La maggiore esercitazione sanitaria NATO in Romania


In Romania si è svolta, in questi giorni, la maggiore esercitazione sanitaria nella storia dell’Alleanza Nord-Atlantica — “Vigorous Warrior 2019”, con tre componenti: terrestre, aerea e navale. Circa 2.000 militari, vigili del fuoco, medici, paramedici, infermieri e volontari civili di quasi 40 stati membri e partner hanno simulato l’intervento nel caso di un conflitto militare che danneggerebbe le città.
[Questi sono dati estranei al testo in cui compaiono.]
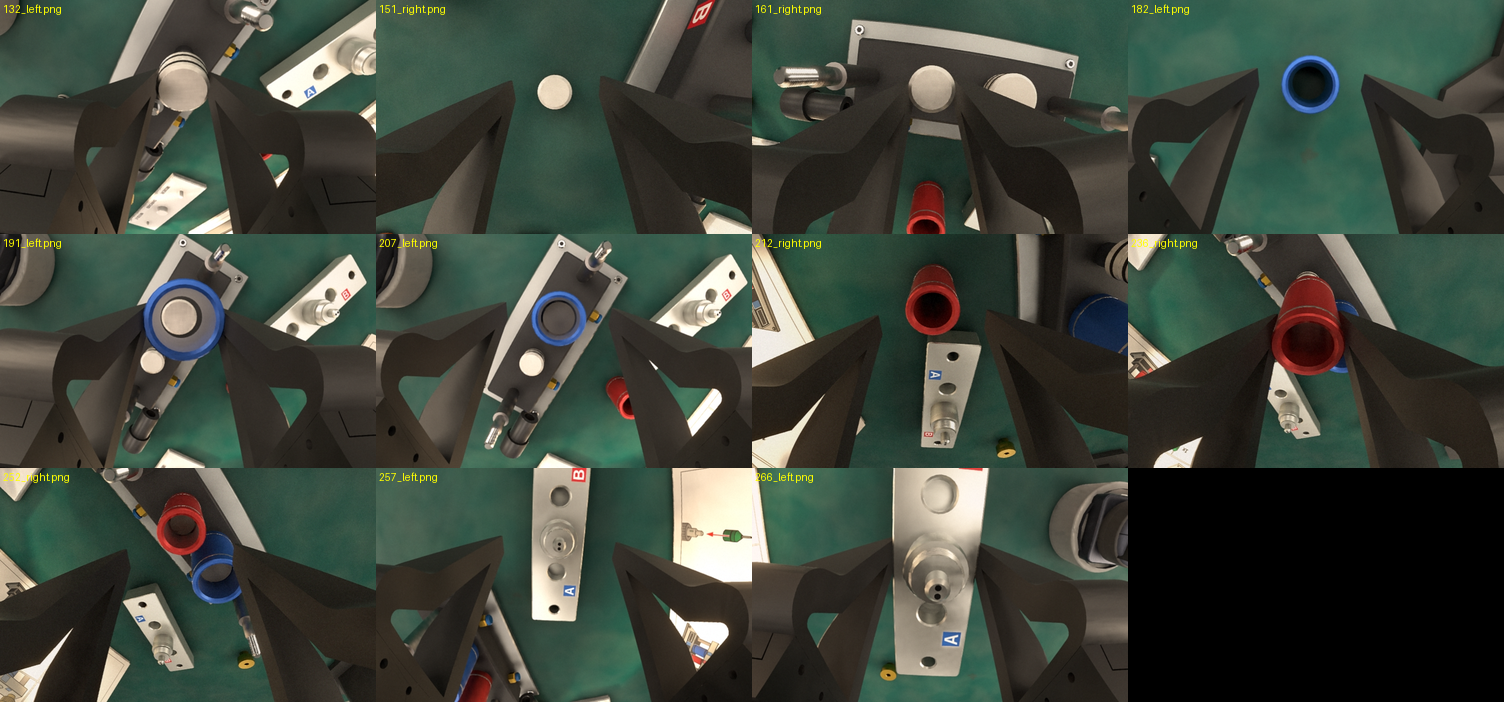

La più importante tappa dell’esercitazione si è svolta a Cincu, nel distretto di Braşov (centro), dove sono state costruite ben 14 strutture sanitarie militari, dalle più semplici, per il triage e le emergenze, alle più complesse, come un ospedale modulare di tipo ROL 3, in cui si possono effettuare interventi chirurgici complessi. Nell’esercitazione sono stati impegnati anche elicotteri militari per l’evacuazione dei feriti. Oltre alla tappa di Cincu, ce ne sono state altre due – a Costanza, città sul litorale romeno del Mar Nero, e a Bucarest. Nella capitale, una simulazione di un incidente con numerose vittime si è svolta, nella notte tra giovedì e venerdì, nella zona di una stazione di metropolitana nel centro di Bucarest. Lo scenario ha presupposto l’intervento delle equipe specializzate, dopo che più esplosioni avrebbero provocato danni nel sotterraneo. D’altra parte, le Forze Navali Romene hanno organizzato, la maggiore esercitazione navale, nelle acque territoriali della Romania e nelle acque internazionali del Mar Nero. Vi hanno partecipato 14 navi militari romene e sei navi militari di Bulgaria, Canada, Grecia, Olanda e Turchia, circa 2.200 militari, che hanno provato procedure riunite di contrasto delle minacce subacquee, di superficie e aeree, adattate alla tipologia delle minacce alla sicurezza nella regione del Mar Nero.